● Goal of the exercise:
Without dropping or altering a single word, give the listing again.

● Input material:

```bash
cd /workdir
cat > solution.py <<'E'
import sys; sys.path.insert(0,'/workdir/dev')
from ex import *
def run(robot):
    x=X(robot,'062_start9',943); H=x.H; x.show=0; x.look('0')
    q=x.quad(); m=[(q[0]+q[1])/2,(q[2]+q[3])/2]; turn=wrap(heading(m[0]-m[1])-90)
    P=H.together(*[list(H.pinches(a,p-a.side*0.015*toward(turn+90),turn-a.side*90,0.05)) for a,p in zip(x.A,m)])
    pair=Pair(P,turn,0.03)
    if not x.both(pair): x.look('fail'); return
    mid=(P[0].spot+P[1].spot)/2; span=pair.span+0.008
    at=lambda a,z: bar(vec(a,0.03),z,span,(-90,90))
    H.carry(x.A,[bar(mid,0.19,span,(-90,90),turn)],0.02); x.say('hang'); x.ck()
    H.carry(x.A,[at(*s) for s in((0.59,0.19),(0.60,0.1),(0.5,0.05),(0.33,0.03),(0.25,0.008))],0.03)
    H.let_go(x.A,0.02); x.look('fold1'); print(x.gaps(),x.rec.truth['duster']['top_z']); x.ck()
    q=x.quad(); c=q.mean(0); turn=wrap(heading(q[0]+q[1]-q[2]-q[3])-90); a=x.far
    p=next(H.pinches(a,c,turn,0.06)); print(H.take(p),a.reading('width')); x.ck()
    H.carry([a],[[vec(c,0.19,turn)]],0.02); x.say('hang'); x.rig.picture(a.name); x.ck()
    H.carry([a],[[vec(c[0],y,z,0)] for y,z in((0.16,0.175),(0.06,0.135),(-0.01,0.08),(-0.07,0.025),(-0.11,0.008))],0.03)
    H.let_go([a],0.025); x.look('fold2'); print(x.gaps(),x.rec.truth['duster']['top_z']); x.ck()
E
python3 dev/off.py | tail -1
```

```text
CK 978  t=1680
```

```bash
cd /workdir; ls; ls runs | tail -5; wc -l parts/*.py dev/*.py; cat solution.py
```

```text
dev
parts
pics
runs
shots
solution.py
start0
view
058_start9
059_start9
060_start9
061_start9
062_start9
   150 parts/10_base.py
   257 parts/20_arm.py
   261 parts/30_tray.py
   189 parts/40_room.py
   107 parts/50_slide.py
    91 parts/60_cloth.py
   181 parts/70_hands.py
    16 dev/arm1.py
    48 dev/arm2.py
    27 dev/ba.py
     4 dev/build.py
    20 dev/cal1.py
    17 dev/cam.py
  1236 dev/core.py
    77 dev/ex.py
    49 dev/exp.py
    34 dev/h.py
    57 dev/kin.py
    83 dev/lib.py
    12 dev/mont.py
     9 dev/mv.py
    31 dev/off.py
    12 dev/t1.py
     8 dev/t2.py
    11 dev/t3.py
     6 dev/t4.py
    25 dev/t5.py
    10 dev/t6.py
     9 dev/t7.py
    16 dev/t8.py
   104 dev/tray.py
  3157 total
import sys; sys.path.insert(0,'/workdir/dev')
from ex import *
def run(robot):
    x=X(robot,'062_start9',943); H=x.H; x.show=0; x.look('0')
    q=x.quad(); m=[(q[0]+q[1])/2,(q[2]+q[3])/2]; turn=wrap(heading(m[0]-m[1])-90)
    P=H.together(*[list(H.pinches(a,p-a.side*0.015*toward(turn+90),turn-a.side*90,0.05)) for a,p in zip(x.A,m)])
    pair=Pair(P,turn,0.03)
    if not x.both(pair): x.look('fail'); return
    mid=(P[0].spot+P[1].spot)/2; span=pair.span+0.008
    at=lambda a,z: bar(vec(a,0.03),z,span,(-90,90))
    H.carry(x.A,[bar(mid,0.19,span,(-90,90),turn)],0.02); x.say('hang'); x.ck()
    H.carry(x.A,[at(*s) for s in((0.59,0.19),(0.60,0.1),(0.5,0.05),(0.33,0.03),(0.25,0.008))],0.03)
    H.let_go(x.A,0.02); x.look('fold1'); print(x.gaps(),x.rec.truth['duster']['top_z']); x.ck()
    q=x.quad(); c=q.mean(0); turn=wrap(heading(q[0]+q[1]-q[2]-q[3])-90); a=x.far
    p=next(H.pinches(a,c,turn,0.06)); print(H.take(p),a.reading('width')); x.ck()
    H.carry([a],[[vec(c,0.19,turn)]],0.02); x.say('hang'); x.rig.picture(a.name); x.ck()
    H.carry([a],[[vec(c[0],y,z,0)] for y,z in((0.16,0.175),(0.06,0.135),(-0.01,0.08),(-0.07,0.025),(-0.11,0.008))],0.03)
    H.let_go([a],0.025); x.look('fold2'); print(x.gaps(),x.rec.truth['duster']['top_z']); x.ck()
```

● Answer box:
```bash
cd /workdir
cat > solution.py <<'E'
import sys; sys.path.insert(0,'/workdir/dev')
from ex import *
def run(robot):
    x=X(robot,'062_start9',943); H=x.H; x.show=0; x.look('0')
    q=x.quad(); m=[(q[0]+q[1])/2,(q[2]+q[3])/2]; turn=wrap(heading(m[0]-m[1])-90)
    P=H.together(*[list(H.pinches(a,p-a.side*0.015*toward(turn+90),turn-a.side*90,0.05)) for a,p in zip(x.A,m)])
    pair=Pair(P,turn,0.03)
    if not x.both(pair): x.look('fail'); return
    mid=(P[0].spot+P[1].spot)/2; span=pair.span+0.008
    at=lambda a,z: bar(vec(a,0.03),z,span,(-90,90))
    H.carry(x.A,[bar(mid,0.19,span,(-90,90),turn)],0.02); x.say('hang'); x.ck()
    H.carry(x.A,[at(*s) for s in((0.59,0.19),(0.60,0.1),(0.5,0.05),(0.33,0.03),(0.25,0.008))],0.03)
    H.let_go(x.A,0.02); x.look('fold1'); print(x.gaps(),x.rec.truth['duster']['top_z']); x.ck()
    q=x.quad(); c=q.mean(0); turn=wrap(heading(q[0]+q[1]-q[2]-q[3])-90); a=x.far
    p=next(H.pinches(a,c,turn,0.06)); print(H.take(p),a.reading('width')); x.ck()
    H.carry([a],[[vec(c,0.19,turn)]],0.02); x.say('hang'); x.rig.picture(a.name); x.ck()
    H.carry([a],[[vec(c[0],y,z,0)] for y,z in((0.16,0.175),(0.06,0.135),(-0.01,0.08),(-0.07,0.025),(-0.11,0.008))],0.03)
    H.let_go([a],0.025); x.look('fold2'); print(x.gaps(),x.rec.truth['duster']['top_z']); x.ck()
E
python3 dev/off.py | tail -1
```

```text
CK 978  t=1680
```

```bash
cd /workdir; ls; ls runs | tail -5; wc -l parts/*.py dev/*.py; cat solution.py
```

```text
dev
parts
pics
runs
shots
solution.py
start0
view
058_start9
059_start9
060_start9
061_start9
062_start9
   150 parts/10_base.py
   257 parts/20_arm.py
   261 parts/30_tray.py
   189 parts/40_room.py
   107 parts/50_slide.py
    91 parts/60_cloth.py
   181 parts/70_hands.py
    16 dev/arm1.py
    48 dev/arm2.py
    27 dev/ba.py
     4 dev/build.py
    20 dev/cal1.py
    17 dev/cam.py
  1236 dev/core.py
    77 dev/ex.py
    49 dev/exp.py
    34 dev/h.py
    57 dev/kin.py
    83 dev/lib.py
    12 dev/mont.py
     9 dev/mv.py
    31 dev/off.py
    12 dev/t1.py
     8 dev/t2.py
    11 dev/t3.py
     6 dev/t4.py
    25 dev/t5.py
    10 dev/t6.py
     9 dev/t7.py
    16 dev/t8.py
   104 dev/tray.py
  3157 total
import sys; sys.path.insert(0,'/workdir/dev')
from ex import *
def run(robot):
    x=X(robot,'062_start9',943); H=x.H; x.show=0; x.look('0')
    q=x.quad(); m=[(q[0]+q[1])/2,(q[2]+q[3])/2]; turn=wrap(heading(m[0]-m[1])-90)
    P=H.together(*[list(H.pinches(a,p-a.side*0.015*toward(turn+90),turn-a.side*90,0.05)) for a,p in zip(x.A,m)])
    pair=Pair(P,turn,0.03)
    if not x.both(pair): x.look('fail'); return
    mid=(P[0].spot+P[1].spot)/2; span=pair.span+0.008
    at=lambda a,z: bar(vec(a,0.03),z,span,(-90,90))
    H.carry(x.A,[bar(mid,0.19,span,(-90,90),turn)],0.02); x.say('hang'); x.ck()
    H.carry(x.A,[at(*s) for s in((0.59,0.19),(0.60,0.1),(0.5,0.05),(0.33,0.03),(0.25,0.008))],0.03)
    H.let_go(x.A,0.02); x.look('fold1'); print(x.gaps(),x.rec.truth['duster']['top_z']); x.ck()
    q=x.quad(); c=q.mean(0); turn=wrap(heading(q[0]+q[1]-q[2]-q[3])-90); a=x.far
    p=next(H.pinches(a,c,turn,0.06)); print(H.take(p),a.reading('width')); x.ck()
    H.carry([a],[[vec(c,0.19,turn)]],0.02); x.say('hang'); x.rig.picture(a.name); x.ck()
    H.carry([a],[[vec(c[0],y,z,0)] for y,z in((0.16,0.175),(0.06,0.135),(-0.01,0.08),(-0.07,0.025),(-0.11,0.008))],0.03)
    H.let_go([a],0.025); x.look('fold2'); print(x.gaps(),x.rec.truth['duster']['top_z']); x.ck()
```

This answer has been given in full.